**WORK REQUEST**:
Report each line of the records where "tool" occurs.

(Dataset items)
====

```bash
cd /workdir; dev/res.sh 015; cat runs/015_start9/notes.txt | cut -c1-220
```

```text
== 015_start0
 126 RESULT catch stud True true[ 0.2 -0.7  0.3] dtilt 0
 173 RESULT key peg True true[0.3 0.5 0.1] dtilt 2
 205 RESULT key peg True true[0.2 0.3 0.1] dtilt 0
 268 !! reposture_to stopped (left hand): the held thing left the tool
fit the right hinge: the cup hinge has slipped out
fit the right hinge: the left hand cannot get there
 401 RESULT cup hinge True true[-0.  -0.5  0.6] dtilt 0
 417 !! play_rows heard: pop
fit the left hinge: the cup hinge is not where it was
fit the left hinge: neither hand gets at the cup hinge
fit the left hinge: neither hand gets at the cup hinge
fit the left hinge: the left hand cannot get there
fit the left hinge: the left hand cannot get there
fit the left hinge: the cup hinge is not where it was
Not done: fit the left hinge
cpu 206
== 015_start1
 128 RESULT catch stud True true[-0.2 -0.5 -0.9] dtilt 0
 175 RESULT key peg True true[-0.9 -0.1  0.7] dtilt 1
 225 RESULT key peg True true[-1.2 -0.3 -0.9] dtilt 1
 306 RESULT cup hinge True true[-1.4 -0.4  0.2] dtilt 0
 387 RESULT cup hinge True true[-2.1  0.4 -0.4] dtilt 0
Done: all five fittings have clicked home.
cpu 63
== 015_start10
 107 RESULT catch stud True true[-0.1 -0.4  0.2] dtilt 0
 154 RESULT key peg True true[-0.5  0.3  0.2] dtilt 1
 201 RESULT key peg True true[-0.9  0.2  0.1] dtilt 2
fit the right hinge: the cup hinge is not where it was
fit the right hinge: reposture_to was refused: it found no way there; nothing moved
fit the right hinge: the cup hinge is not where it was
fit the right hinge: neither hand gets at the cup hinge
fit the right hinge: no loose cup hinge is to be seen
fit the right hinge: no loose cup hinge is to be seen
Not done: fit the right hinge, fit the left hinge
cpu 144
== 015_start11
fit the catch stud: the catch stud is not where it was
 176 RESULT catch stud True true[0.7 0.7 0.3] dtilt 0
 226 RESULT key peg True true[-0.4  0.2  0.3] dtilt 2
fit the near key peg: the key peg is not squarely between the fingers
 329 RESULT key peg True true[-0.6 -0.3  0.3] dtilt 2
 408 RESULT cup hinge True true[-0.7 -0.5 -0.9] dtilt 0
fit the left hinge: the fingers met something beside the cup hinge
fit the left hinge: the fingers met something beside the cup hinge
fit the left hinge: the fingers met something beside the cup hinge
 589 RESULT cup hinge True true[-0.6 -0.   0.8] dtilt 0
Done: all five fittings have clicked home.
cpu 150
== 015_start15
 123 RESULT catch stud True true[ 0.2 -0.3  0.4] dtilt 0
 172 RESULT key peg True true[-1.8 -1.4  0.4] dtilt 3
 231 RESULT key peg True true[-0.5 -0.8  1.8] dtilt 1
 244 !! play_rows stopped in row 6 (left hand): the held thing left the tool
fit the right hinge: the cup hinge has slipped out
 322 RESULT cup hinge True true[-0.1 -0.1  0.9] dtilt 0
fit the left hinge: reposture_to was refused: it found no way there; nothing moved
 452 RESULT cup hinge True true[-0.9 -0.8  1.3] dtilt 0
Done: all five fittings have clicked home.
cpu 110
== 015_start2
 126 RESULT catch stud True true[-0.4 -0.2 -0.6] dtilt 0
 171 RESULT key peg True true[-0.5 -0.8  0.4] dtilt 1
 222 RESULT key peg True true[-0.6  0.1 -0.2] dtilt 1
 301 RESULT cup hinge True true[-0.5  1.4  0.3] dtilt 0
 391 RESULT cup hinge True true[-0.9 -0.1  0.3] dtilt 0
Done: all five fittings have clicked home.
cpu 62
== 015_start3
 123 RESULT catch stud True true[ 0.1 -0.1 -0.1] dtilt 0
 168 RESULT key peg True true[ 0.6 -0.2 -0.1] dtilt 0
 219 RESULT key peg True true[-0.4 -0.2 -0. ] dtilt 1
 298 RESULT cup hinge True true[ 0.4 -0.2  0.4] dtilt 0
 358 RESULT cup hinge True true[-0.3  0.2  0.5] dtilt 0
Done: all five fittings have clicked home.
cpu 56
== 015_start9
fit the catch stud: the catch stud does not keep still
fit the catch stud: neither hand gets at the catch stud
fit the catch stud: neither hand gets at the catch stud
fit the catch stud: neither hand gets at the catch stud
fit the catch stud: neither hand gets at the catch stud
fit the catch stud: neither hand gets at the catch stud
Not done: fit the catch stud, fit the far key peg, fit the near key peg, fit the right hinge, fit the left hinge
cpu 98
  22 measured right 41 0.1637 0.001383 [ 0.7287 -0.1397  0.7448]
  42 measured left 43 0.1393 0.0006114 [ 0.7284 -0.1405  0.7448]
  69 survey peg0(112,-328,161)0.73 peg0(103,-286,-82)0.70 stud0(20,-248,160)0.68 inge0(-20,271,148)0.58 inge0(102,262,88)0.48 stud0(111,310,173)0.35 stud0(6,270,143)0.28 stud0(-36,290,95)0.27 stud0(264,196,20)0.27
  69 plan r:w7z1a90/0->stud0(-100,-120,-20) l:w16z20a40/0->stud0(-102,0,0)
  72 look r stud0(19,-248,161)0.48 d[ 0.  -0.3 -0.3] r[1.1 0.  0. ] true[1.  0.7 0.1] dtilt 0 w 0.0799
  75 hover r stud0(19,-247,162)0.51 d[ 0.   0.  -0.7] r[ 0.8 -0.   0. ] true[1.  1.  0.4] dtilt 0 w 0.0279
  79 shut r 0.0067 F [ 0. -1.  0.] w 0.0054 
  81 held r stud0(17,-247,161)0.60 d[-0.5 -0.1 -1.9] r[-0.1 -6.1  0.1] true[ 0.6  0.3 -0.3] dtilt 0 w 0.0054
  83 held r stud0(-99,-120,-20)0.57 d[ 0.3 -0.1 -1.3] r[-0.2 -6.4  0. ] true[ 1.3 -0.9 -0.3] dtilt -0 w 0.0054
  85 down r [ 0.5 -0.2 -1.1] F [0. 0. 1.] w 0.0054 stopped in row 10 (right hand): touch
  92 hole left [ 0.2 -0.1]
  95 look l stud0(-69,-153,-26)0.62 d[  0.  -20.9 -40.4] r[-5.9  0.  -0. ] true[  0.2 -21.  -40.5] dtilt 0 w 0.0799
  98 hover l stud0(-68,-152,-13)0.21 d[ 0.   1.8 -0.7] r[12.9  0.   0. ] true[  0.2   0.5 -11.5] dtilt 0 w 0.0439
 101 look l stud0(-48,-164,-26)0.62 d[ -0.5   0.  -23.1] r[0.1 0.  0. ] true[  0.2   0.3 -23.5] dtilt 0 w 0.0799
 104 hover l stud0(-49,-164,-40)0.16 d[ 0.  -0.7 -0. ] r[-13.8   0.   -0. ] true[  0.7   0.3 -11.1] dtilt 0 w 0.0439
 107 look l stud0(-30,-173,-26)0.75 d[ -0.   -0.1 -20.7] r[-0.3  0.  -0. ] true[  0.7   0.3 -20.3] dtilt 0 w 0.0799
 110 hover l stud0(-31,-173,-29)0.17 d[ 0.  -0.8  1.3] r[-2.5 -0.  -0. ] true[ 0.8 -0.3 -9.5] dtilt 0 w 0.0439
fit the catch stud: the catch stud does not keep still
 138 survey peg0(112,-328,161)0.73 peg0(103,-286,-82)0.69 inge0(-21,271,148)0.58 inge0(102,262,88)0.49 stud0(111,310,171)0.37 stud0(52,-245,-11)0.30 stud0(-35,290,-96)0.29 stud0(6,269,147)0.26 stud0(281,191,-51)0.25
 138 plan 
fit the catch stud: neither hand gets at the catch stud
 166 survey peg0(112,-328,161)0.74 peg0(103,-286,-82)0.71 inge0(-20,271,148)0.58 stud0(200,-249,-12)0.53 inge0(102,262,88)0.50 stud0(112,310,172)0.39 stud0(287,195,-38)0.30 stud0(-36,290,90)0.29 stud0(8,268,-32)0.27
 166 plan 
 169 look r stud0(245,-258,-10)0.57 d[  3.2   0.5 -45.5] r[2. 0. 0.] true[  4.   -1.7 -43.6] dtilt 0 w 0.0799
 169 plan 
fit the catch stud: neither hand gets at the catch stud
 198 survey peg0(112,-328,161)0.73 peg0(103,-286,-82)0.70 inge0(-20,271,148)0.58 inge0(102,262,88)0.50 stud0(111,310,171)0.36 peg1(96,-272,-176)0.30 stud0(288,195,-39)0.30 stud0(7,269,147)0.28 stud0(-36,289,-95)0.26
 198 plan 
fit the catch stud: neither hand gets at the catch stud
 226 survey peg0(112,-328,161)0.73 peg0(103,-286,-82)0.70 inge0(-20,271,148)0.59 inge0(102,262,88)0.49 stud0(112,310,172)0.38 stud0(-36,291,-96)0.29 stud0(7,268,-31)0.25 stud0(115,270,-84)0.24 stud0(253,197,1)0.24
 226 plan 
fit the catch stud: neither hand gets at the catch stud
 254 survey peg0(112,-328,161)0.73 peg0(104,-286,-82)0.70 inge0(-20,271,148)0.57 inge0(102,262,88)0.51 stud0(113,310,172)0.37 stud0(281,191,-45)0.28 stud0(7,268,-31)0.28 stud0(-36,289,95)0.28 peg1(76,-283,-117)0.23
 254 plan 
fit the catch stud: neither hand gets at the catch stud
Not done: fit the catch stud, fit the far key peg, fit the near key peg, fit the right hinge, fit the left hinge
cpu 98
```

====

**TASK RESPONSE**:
 268 !! reposture_to stopped (left hand): the held thing left the tool
 244 !! play_rows stopped in row 6 (left hand): the held thing left the tool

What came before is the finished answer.